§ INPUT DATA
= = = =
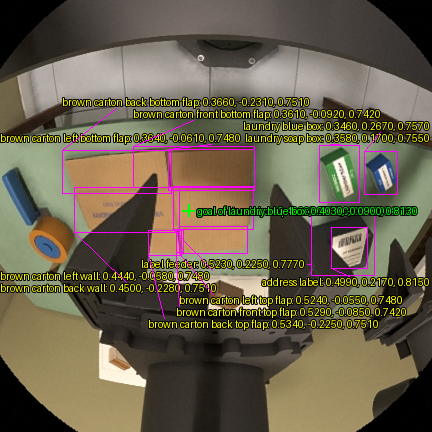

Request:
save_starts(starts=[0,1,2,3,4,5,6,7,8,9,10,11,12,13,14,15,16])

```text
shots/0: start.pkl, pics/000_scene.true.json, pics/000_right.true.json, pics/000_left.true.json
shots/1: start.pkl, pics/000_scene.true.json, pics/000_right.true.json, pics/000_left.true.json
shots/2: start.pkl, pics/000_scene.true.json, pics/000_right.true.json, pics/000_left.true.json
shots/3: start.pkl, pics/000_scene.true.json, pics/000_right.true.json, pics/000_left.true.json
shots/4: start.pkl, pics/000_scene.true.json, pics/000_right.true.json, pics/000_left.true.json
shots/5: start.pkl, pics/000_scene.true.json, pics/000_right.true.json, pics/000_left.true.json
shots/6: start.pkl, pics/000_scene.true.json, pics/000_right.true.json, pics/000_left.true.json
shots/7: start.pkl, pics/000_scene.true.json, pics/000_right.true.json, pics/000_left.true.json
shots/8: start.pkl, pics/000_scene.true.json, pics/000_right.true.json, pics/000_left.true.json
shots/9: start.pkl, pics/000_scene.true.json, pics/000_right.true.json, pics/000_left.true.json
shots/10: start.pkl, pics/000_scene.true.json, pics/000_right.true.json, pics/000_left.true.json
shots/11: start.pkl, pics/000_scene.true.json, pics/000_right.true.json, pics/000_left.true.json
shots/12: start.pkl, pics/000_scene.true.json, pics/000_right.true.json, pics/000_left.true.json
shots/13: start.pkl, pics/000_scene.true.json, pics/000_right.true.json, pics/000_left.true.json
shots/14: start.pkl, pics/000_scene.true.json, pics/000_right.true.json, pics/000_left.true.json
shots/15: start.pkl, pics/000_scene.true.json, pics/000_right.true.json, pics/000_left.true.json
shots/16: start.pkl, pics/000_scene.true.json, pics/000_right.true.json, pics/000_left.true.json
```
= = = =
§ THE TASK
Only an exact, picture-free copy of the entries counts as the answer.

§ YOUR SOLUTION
Request:
save_starts(starts=[0,1,2,3,4,5,6,7,8,9,10,11,12,13,14,15,16])

```text
shots/0: start.pkl, pics/000_scene.true.json, pics/000_right.true.json, pics/000_left.true.json
shots/1: start.pkl, pics/000_scene.true.json, pics/000_right.true.json, pics/000_left.true.json
shots/2: start.pkl, pics/000_scene.true.json, pics/000_right.true.json, pics/000_left.true.json
shots/3: start.pkl, pics/000_scene.true.json, pics/000_right.true.json, pics/000_left.true.json
shots/4: start.pkl, pics/000_scene.true.json, pics/000_right.true.json, pics/000_left.true.json
shots/5: start.pkl, pics/000_scene.true.json, pics/000_right.true.json, pics/000_left.true.json
shots/6: start.pkl, pics/000_scene.true.json, pics/000_right.true.json, pics/000_left.true.json
shots/7: start.pkl, pics/000_scene.true.json, pics/000_right.true.json, pics/000_left.true.json
shots/8: start.pkl, pics/000_scene.true.json, pics/000_right.true.json, pics/000_left.true.json
shots/9: start.pkl, pics/000_scene.true.json, pics/000_right.true.json, pics/000_left.true.json
shots/10: start.pkl, pics/000_scene.true.json, pics/000_right.true.json, pics/000_left.true.json
shots/11: start.pkl, pics/000_scene.true.json, pics/000_right.true.json, pics/000_left.true.json
shots/12: start.pkl, pics/000_scene.true.json, pics/000_right.true.json, pics/000_left.true.json
shots/13: start.pkl, pics/000_scene.true.json, pics/000_right.true.json, pics/000_left.true.json
shots/14: start.pkl, pics/000_scene.true.json, pics/000_right.true.json, pics/000_left.true.json
shots/15: start.pkl, pics/000_scene.true.json, pics/000_right.true.json, pics/000_left.true.json
shots/16: start.pkl, pics/000_scene.true.json, pics/000_right.true.json, pics/000_left.true.json
```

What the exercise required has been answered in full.